Maximizing the Margin between Desirable and Undesirable Elements in a Covering Problem
Sophie Boileau, Andrew Hong, David Liben-Nowell, Alistair Pattison, Anna N. Rafferty, Charlie Roslansky
TL;DR
This paper introduces the Target Approximation Problem (TAP), a margin-based covering framework that balances rewarding desirable elements against penalizing undesirable ones. It establishes TAP is NP-hard in general and hard to approximate, then identifies tractable regimes under restricted weight or restricted occurrence, including exact polynomial-time algorithms for 1-weight or 1-occurrence cases. It further derives a tight 0.5-approximation for 2-weight TAP via a reduction to one-red TAP and connects TAP to classical problems like Red-Blue Set Cover, Set Cover, and MAX-k-SAT through various reductions.
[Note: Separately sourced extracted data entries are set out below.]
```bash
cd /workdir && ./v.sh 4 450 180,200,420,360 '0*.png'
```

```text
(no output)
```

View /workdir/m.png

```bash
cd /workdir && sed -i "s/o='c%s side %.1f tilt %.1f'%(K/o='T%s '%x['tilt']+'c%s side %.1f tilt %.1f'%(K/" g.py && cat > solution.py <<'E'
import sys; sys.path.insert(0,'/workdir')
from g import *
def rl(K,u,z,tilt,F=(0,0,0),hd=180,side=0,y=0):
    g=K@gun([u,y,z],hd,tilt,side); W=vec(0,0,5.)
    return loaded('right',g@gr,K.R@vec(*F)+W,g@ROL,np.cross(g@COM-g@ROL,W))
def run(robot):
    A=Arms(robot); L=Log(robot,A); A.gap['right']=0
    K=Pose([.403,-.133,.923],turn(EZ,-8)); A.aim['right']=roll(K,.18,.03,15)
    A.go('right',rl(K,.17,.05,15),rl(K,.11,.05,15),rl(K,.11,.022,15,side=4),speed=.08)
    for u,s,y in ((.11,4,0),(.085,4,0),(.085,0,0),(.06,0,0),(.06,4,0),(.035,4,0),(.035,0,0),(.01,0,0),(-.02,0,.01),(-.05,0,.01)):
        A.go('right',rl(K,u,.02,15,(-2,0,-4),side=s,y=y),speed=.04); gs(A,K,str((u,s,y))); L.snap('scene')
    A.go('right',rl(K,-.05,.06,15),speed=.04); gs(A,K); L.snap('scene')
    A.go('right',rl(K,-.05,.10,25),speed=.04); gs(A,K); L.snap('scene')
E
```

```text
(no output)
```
The results map the boundary between tractable and intractable instances, highlight structural reductions to vertex cover on special graphs, and open questions about intermediate parameter regimes and potential improvements via alternative algorithms or SDP approaches.
Abstract
In many covering settings, it is natural to consider the presence both of elements that we seek to include and of elements that we seek to avoid. This paper introduces a novel combinatorial problem formalizing this tradeoff: from a collection of sets containing both "desirable" and "undesirable" items, pick the subcollection that maximizes the margin between the number of desirable and undesirable elements covered. We call this the Target Approximation Problem (TAP) and argue that many real-world scenarios are naturally modeled via this objective. We first show that TAP is hard, even when restricted to cases where the given sets are small or where elements appear in only a small number of sets. In a large swath of these cases, we show that TAP is hard even to approximate. We then exhibit exact polynomial-time algorithms for other restricted cases and provide an efficient 0.5-approximation for the case where elements occur at most twice, derived through a tight connection to the greedy algorithm for Unweighted Set Cover.